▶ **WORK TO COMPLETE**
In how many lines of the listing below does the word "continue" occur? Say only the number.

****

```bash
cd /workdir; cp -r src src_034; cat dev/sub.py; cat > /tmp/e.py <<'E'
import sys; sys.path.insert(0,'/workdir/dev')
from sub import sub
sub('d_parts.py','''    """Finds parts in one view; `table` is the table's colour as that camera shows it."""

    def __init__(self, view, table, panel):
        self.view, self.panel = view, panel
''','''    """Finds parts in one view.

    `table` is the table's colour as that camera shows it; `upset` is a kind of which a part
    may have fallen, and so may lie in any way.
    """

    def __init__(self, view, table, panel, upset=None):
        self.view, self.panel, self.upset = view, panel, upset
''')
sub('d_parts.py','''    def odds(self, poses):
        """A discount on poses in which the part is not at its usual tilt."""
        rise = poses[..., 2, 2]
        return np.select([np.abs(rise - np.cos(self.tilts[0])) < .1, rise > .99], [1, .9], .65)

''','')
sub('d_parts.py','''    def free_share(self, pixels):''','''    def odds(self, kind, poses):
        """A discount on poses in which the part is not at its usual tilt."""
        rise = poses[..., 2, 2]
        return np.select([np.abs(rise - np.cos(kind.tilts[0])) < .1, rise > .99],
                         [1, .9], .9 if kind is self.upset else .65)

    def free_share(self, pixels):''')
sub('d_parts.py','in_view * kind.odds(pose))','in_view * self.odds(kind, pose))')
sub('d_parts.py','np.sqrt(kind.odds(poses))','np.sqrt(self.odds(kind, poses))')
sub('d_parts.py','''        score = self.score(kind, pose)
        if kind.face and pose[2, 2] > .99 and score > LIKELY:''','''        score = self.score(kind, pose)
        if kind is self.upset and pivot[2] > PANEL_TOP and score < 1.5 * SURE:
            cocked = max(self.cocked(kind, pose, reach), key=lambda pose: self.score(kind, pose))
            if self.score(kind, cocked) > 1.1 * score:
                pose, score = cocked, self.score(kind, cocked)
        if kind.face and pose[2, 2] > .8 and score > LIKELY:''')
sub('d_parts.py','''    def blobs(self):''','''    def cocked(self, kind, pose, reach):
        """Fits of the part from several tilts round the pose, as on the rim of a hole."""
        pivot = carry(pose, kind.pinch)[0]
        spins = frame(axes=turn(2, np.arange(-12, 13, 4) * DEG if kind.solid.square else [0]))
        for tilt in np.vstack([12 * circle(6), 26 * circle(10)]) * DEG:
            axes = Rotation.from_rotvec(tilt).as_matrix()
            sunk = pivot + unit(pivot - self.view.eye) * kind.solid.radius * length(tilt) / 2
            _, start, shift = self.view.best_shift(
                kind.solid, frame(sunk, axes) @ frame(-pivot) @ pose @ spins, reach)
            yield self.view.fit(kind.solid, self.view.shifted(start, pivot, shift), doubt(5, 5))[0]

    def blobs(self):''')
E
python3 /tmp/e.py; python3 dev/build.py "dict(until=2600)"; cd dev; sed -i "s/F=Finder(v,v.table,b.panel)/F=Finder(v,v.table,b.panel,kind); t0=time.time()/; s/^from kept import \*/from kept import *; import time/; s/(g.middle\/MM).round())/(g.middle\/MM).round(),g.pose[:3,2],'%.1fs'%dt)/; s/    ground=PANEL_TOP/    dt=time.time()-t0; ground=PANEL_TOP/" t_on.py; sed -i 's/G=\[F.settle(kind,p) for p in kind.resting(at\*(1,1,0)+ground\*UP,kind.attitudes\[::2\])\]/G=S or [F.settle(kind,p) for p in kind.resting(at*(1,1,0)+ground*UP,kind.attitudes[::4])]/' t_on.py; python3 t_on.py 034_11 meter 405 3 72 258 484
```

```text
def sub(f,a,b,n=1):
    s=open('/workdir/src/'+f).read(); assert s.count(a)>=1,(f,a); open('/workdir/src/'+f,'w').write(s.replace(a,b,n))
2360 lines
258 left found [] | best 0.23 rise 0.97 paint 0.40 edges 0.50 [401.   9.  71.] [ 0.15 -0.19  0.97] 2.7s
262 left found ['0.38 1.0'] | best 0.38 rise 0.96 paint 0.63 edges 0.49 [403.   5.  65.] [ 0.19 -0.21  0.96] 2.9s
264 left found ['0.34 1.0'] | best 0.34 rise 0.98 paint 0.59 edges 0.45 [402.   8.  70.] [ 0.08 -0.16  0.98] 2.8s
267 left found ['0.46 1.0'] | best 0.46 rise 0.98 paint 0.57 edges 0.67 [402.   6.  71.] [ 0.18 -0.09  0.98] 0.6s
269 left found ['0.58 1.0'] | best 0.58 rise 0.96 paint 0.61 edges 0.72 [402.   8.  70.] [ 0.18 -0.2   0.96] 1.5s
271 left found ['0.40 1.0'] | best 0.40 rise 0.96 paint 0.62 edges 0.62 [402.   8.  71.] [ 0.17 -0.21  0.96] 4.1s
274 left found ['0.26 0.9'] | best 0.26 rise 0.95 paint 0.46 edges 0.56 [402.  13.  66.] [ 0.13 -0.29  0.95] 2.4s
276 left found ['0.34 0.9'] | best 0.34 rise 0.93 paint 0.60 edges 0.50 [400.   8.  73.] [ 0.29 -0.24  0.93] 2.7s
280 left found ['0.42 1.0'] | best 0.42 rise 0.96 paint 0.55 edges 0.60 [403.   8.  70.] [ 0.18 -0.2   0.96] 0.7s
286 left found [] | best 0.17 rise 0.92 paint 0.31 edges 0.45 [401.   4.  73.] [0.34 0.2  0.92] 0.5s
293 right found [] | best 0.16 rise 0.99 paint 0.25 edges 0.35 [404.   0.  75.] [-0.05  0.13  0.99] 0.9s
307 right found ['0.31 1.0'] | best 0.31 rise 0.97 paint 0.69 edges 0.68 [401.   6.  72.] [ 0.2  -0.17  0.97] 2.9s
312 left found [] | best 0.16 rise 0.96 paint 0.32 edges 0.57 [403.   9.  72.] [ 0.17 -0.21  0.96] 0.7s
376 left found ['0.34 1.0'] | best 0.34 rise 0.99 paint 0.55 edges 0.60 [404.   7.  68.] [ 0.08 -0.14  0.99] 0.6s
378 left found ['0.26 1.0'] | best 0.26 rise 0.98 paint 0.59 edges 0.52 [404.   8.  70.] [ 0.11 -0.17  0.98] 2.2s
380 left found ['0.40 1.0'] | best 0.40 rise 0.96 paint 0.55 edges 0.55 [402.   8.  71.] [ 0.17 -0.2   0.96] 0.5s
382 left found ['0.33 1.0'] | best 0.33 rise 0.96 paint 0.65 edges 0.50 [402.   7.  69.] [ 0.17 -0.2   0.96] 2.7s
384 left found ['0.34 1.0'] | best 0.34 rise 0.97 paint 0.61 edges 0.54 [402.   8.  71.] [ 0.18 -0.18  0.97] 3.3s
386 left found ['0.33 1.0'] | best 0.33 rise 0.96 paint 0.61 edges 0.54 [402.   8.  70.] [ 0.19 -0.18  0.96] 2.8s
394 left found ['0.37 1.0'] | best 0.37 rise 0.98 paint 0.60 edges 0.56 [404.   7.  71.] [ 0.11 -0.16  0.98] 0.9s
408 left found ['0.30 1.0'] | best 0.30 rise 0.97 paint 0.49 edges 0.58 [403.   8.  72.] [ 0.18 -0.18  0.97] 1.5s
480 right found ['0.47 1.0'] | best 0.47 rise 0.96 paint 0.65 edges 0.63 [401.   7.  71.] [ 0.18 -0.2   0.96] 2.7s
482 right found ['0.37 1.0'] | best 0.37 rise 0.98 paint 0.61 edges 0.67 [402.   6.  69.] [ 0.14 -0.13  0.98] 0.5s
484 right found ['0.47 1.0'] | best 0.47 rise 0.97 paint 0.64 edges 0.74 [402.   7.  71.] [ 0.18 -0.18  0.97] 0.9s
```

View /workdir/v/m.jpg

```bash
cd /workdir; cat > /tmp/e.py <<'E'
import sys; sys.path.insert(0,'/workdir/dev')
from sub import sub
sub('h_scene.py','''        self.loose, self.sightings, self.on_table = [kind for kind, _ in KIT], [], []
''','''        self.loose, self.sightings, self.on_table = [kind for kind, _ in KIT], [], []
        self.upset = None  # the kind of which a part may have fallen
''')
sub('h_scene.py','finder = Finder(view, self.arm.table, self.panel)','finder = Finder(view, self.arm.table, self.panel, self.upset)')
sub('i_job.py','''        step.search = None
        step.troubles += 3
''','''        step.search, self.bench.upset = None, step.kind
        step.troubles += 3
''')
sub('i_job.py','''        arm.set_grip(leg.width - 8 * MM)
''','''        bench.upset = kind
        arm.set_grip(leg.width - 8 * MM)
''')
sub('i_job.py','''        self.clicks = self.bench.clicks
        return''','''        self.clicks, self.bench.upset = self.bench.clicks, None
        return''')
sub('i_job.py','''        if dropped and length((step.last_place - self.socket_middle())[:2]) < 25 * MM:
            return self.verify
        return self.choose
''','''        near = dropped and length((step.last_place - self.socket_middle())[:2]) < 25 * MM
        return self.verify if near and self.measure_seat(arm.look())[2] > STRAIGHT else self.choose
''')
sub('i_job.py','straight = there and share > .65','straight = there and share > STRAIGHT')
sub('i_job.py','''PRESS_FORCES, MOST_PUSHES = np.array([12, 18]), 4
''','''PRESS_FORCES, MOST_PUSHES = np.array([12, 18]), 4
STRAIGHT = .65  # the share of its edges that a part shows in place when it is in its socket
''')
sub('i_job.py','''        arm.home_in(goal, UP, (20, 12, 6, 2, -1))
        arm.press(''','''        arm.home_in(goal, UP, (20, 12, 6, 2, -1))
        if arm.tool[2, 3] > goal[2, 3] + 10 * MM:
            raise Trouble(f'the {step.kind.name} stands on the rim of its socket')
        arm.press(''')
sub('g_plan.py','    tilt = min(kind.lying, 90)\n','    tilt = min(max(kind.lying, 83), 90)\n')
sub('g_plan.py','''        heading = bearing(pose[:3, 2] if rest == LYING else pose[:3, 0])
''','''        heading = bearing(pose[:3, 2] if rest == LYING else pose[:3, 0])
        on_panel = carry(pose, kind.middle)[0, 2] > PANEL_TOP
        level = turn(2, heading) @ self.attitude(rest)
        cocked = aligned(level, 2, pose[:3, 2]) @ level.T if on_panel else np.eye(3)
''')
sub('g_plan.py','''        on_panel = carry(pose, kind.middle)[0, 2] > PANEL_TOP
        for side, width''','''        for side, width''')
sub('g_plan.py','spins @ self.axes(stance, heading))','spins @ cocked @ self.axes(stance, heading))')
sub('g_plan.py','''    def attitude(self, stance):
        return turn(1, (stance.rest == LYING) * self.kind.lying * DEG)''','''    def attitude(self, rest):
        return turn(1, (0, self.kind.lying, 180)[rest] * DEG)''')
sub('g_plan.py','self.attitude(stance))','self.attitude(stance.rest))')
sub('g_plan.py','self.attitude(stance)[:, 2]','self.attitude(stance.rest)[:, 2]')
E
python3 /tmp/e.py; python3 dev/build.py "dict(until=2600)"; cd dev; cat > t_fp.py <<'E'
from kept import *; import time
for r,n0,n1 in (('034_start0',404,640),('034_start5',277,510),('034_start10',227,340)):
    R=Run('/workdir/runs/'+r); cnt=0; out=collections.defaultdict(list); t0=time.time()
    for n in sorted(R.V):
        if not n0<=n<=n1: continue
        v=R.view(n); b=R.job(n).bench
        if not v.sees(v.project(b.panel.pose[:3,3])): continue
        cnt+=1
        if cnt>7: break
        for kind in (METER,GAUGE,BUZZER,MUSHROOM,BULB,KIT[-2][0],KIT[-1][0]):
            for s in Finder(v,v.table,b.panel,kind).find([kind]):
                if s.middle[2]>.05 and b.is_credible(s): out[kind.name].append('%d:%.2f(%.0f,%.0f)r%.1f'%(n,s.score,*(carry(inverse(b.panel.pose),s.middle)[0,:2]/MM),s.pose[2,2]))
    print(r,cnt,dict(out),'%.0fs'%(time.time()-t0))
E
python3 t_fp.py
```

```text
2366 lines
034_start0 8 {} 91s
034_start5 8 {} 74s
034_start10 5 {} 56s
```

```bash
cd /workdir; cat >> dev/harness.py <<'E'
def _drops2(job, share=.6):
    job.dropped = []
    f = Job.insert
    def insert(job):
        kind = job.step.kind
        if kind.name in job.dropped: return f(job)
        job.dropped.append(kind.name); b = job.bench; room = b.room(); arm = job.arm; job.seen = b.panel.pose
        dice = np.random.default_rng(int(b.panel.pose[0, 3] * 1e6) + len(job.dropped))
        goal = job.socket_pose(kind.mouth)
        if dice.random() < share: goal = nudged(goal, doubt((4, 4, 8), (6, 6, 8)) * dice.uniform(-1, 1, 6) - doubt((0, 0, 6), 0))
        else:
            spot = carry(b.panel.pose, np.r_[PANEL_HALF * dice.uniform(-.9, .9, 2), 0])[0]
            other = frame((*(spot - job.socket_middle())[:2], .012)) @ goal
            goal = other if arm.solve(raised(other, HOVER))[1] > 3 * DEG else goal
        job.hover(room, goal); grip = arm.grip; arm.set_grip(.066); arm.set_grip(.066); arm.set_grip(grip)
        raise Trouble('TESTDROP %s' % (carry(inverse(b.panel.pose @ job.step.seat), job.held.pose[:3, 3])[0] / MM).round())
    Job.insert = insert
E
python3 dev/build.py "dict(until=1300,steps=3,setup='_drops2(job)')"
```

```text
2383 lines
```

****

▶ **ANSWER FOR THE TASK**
2